I’d be lying if I said the address doesn’t make me nervous.
Nothing seems to be able to make a go of it for long at 901 W. Lake Street in Minneapolis, though some of the most highly regarded chefs in town have tried. The building made our list of the 12 most cursed restaurant spaces in the Twin Cities in 2022:
Spill the Wine made it for a handful of years at 901 W. Lake St. before closing in 2015, followed by Tinto Cocina + Cantina, which toughed it out roughly two years before relocating to a much smaller space at 50th and Penn … [Tim] Niver, Laurel Elm, and chef Adam Eaton—the team behind Mucci’s in St. Paul—opened Meyvn here in 2018, but the bagel haven survived just 10 months before the trio transformed the space into a Minneapolis Mucci’s. Trattoria Mucci shuttered in January of this year, and no restaurant has yet taken its place.
That was before chef Yia Vang opened a short-lived location of Union Hmong Kitchen in the space, which he followed up with a few (also short-lived) pop-up concepts like Slurp. So… yeah, a lot more one- to two-year tenants than seems ideal.
But goddammit, am I ever pulling for Lito’s Burritos.
Miguel Hernandez’s Chicano burrito operation got its start inside his family’s Richfield restaurant, El Tejaban Mexican Grill, about two years ago. The pop-up was a near immediate hit, achieving a buzzy IYKYK status among TC burrito heads. We loved Lito’s when we visited its Richfield location—which isn’t going anywhere, except that now it’s headed up by Hernandez’s sister, Diana—but it certainly was, as Eater put it at the time, a “quiet breakfast burrito revolution." We were one of maybe two tables in the place.

That quiet revolution got a little louder this summer, when Hernandez announced Lito’s would expand to the corner of Lake and Bryant. In July, he told MSP Mag that the location just made sense: “If we were going anywhere in Minneapolis, it was Lake Street. When I was a kid, my dad would take me there—we lived in Bloomington, so the representation of culture and food wasn’t where I was living. I would go visit L.A. or parts of Mexico where I was like, ‘Oh, wow, I can get food that I recognize, and I see other people of color here,’ which, back in the late ’90s, I didn't.”
Lito’s on Lake, as they’re calling it, opened last month, bringing the Richfield hits and some new additions to Minneapolis. And even when we visited on the first truly fuck-you-cold day of the year, a semi-steady stream of visitors stopped in, grabbing a table or just getting their burrito bagged to go.
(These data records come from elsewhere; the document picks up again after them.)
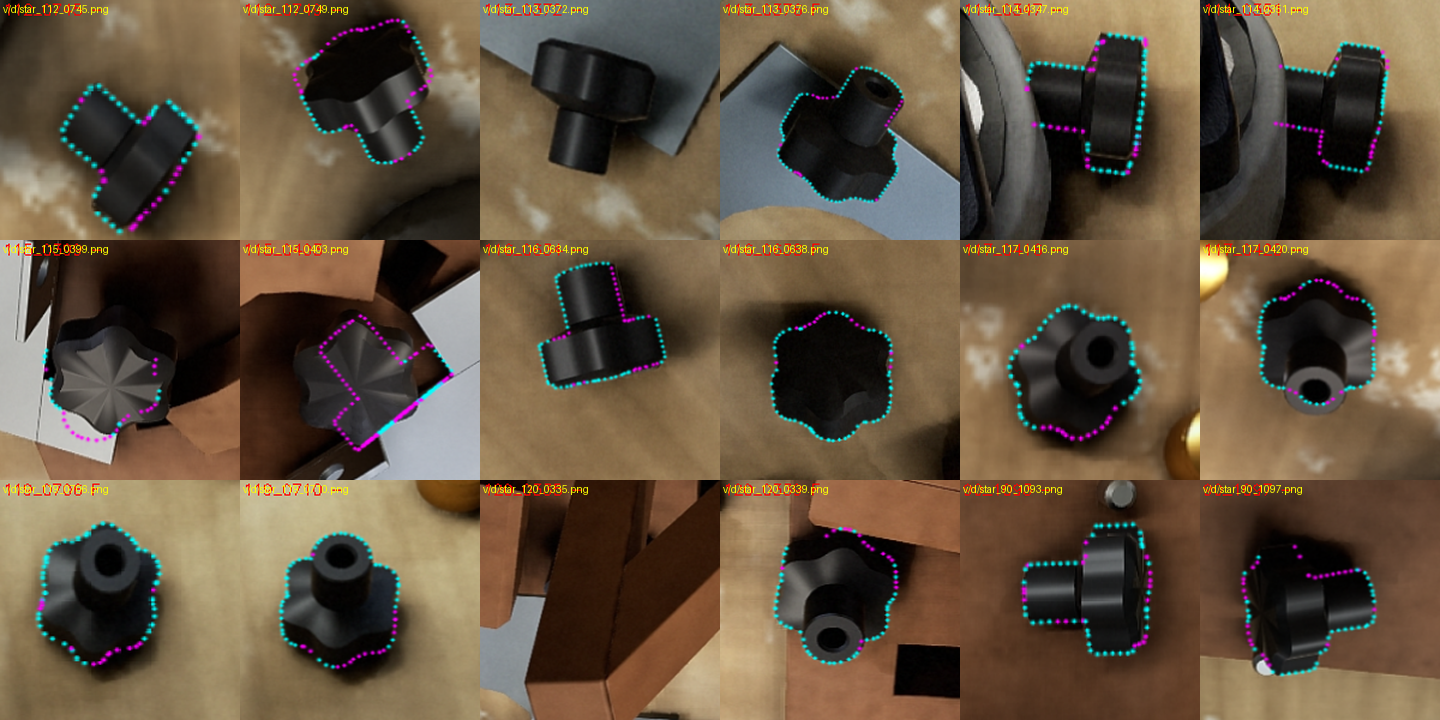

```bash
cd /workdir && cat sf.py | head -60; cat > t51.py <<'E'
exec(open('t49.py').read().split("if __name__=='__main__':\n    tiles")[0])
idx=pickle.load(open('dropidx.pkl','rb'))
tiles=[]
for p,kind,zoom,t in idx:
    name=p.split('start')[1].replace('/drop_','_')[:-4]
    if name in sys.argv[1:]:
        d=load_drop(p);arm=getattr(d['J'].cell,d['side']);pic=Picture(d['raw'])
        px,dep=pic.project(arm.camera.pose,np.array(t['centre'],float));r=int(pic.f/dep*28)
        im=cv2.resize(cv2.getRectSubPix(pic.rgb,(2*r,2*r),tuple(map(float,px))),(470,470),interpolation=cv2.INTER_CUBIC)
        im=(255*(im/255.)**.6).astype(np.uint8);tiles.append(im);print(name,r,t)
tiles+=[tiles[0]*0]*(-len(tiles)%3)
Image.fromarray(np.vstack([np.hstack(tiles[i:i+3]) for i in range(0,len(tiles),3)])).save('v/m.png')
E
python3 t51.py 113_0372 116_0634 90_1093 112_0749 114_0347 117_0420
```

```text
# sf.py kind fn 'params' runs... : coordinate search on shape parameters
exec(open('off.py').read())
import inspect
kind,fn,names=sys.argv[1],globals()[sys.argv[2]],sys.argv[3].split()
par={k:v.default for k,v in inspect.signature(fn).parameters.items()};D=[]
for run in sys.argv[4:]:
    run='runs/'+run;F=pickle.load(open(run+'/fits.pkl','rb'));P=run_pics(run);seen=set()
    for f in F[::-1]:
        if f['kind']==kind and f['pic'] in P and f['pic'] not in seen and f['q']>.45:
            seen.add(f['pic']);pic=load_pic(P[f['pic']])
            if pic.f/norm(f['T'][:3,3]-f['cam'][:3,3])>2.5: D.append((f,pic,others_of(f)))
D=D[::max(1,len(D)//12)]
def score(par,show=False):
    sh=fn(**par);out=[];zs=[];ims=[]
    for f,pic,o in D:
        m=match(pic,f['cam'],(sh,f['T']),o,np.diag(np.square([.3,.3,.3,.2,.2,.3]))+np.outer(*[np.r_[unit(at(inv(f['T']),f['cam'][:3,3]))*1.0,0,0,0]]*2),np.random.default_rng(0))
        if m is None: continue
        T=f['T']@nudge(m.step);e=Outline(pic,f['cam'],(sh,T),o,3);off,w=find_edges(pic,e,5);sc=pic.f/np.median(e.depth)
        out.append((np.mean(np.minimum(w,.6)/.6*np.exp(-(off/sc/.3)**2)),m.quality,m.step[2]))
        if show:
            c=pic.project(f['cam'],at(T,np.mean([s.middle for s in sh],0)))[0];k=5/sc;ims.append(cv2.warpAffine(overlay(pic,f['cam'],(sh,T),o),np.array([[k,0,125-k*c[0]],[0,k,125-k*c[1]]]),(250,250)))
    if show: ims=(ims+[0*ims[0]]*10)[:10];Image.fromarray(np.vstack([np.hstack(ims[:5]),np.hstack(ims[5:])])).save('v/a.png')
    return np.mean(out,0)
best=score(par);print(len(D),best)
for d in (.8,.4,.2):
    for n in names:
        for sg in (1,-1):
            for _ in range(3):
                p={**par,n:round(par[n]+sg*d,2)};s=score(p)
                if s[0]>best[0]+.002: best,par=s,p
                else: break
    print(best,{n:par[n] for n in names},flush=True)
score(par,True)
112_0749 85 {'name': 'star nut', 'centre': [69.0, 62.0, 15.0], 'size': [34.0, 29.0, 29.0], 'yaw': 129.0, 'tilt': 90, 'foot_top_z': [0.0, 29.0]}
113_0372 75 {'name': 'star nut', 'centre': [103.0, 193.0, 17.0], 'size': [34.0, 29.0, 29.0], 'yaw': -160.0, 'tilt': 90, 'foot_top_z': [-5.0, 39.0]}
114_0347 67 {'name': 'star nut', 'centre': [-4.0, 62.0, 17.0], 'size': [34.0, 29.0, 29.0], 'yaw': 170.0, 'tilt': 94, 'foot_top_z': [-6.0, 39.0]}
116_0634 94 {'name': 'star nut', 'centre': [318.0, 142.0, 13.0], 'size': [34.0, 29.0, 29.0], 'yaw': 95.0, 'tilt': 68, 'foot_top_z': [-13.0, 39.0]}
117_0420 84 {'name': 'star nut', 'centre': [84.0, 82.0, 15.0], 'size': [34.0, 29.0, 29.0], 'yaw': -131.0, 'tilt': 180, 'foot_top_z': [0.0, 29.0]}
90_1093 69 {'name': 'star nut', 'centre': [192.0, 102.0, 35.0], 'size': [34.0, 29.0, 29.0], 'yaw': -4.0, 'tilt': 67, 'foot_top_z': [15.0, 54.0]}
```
The menu here is slightly larger than in Richfield (and the prices are slightly higher), but the burritos are big and the food is as excellent as we’ve come to expect. I already know I love the house-made chorizo, and therefore simply had to order the Chorizo Supreme burrito ($14). What can I say? Lito’s chorizo is crumbly magic, especially nestled in alongside fluffy eggs and gooey cheese, and the hefty burrito is packed with seasoned potatoes, Mexican rice, and veggies.
My dining companion went for the Chilaquiles Supreme burrito ($14) and said the chilaquiles inside added a great texture element, while the molcajete salsa the chips were tossed in was perfect: “I could have happily had a side of just that.”

In general, the salsas from Lito’s are excellent; if you’re a greedy lil gremlin like me, ask for more than one for a flavor profile that you can switch up from bite to bite. This time around I went with the gently smoky morita crema and the perfectly spicy diablo salsa. (Miguel, if you’re reading, you should bottle and sell that stuff.)
There was plenty I wanted to try and couldn’t—a bacon-wrapped L.A. Dog ($7.50), Asada Fries served with queso blanco ($12), the “diabolical” Chopped Torta ($12), which is like Lito’s take on a chopped cheese—and I’m looking forward to swingin’ by Lito’s on Lake again to make my way through the menu.
Hopefully I’ll have more than a year or two to do so.
Lito’s on Lake
Address: 901 W. Lake St., Minneapolis
Hours: Wednesday through Saturday 8 a.m. to 9 p.m.; Sunday and Tuesday 8 a.m. to 3 p.m.; closed Mondays.